Under the terms of the deal, an initial reinsurance contract will cover 27,000 of in-payment policyholders who will remain customers of Aegon until the acquisition gains regulatory and court approval.
Aegon’s chief executive Alex Wynaendts said the divestment of its UK annuity book will allow the life group to focus on its platform business.
In a statement released on Monday, L&G confirmed that it has chosen not to reinsure the longevity risk of the transaction.
Annuity market turmoil
The sale comes during a difficult time for the annuity market in the UK. In 2014, the chancellor George Osborne announced reforms granting unrestricted access to pension savings – scrapping the need for people to buy an annuity.
As a result, UK annuity sales plunged 42% from £11.9bn in 2013 to £6.9bn in 2014.
"Back book annuity risk transfer deals can be executed efficiently under our post Solvency 2 model.”
Consolidation of back books
Last month, Aegon sold two-thirds of its UK annuity book, worth £6bn, to insurer Rothesay Life.
As a result, the company said at the time that it expects to make a loss of around £30m for the second quarter, with cash flows from its UK operations dipping by around £35m.
Meanwhile, L&G said it expects the consolidation of annuity books to continue, estimating that £100bn worth of individual annuities are currently held in the “back books” of UK insurers.

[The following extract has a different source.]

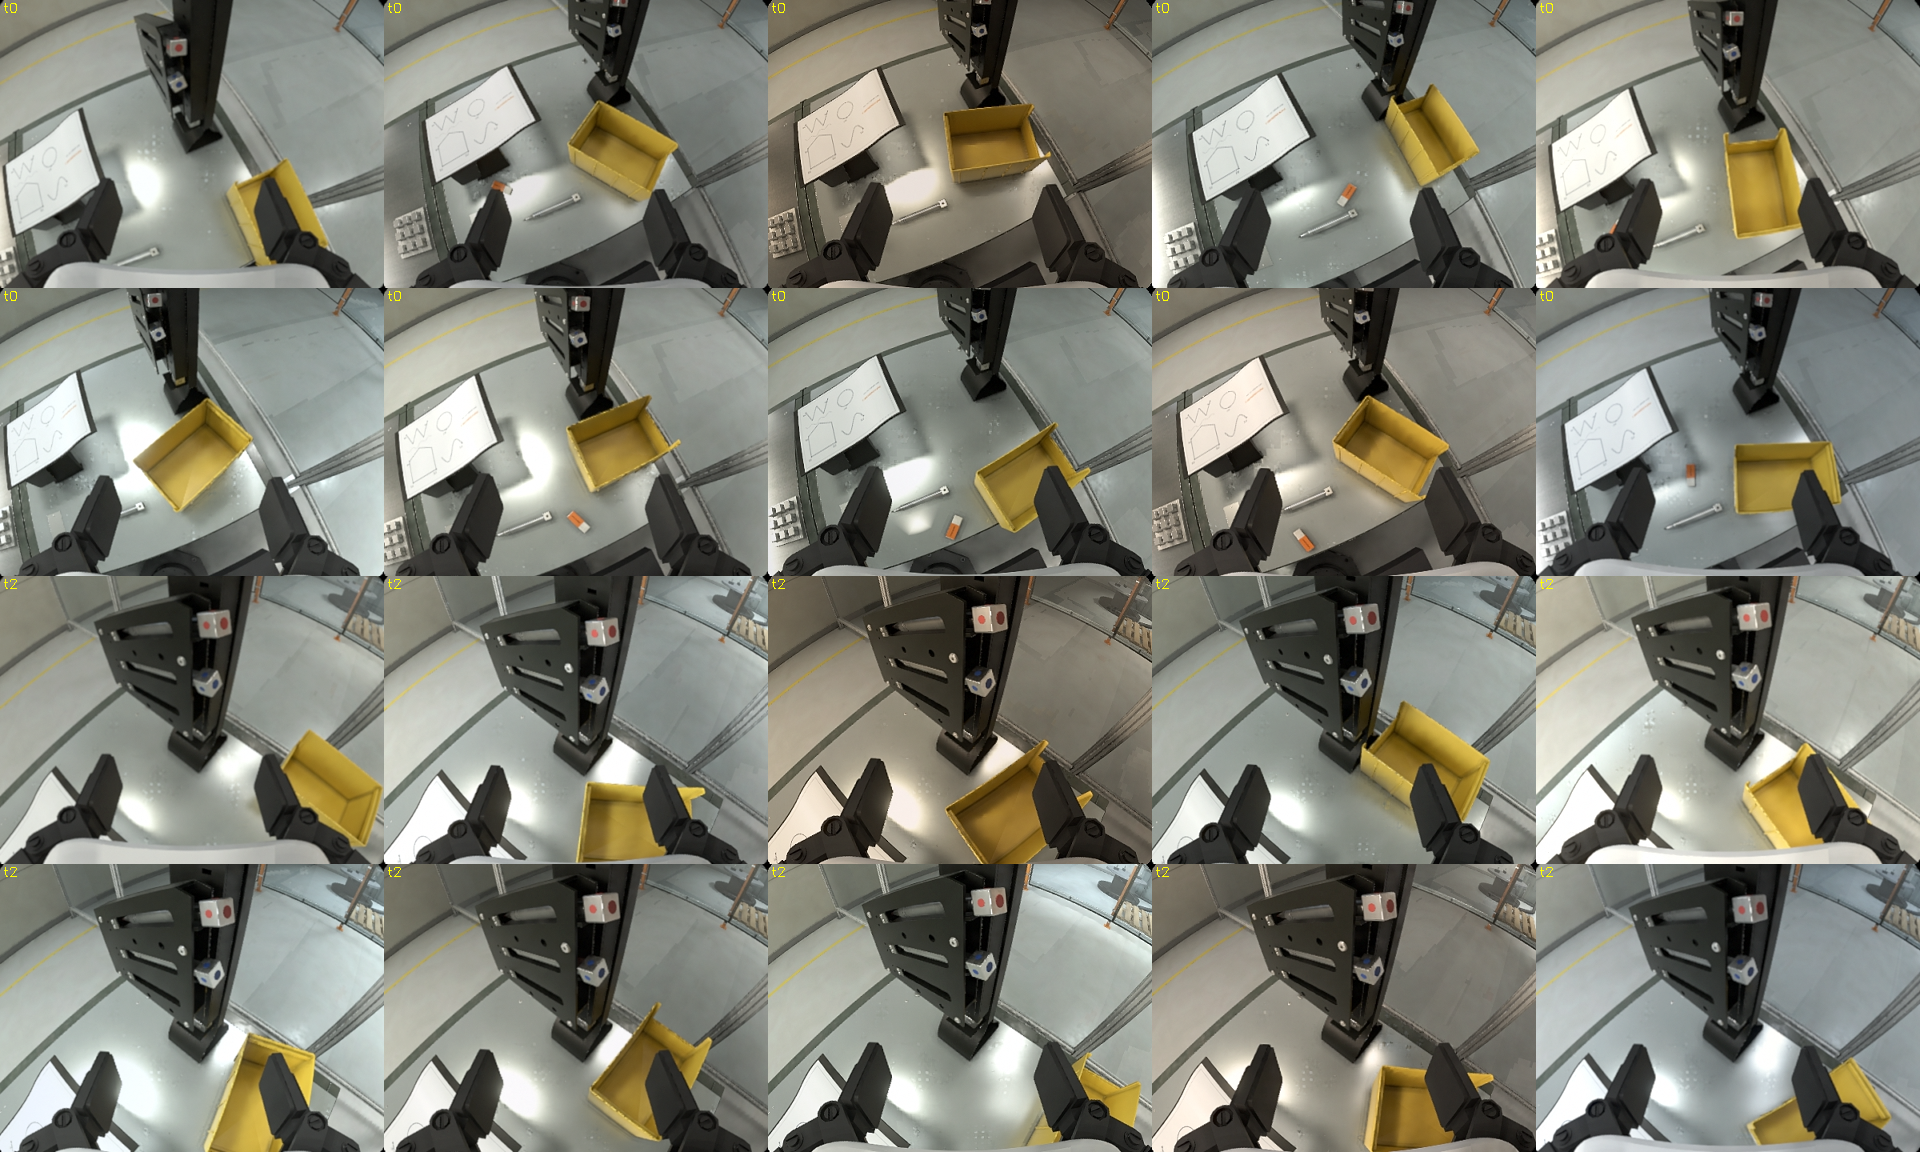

Kerrigan Procter, managing director of L&G Retirement (LGR), said the pricing of the Aegon book is consistent with achieving the insurer’s cost of capital hurdle rate.
"Back book annuity risk transfer deals can be executed efficiently under our post Solvency 2 model,” he said.
Latest figures from the life company show that as of 31 March 2016, it manages an annuity book of £45.5bn, with LGR writing about £550m of total annuities over the past year. The subsidiary also completed £2.4bn of bulk annuity deals in the year to date, which saw its operating profits soar by 49% in 2015 to £639m.
L&G’s latest acquisition comes as part of a wider move to “declutter” its other non-core business. In January, the stalwart offloaded its UK Sipp provider Suffolk Life to the Curtis Banks Group, in a deal reportedly worth £45m.
Instead, the company has invested heavily in pension liabilities, completing its second US pension risk transfer deal, worth $65m, earlier this year - with hubs now operating in the UK, US, and Europe.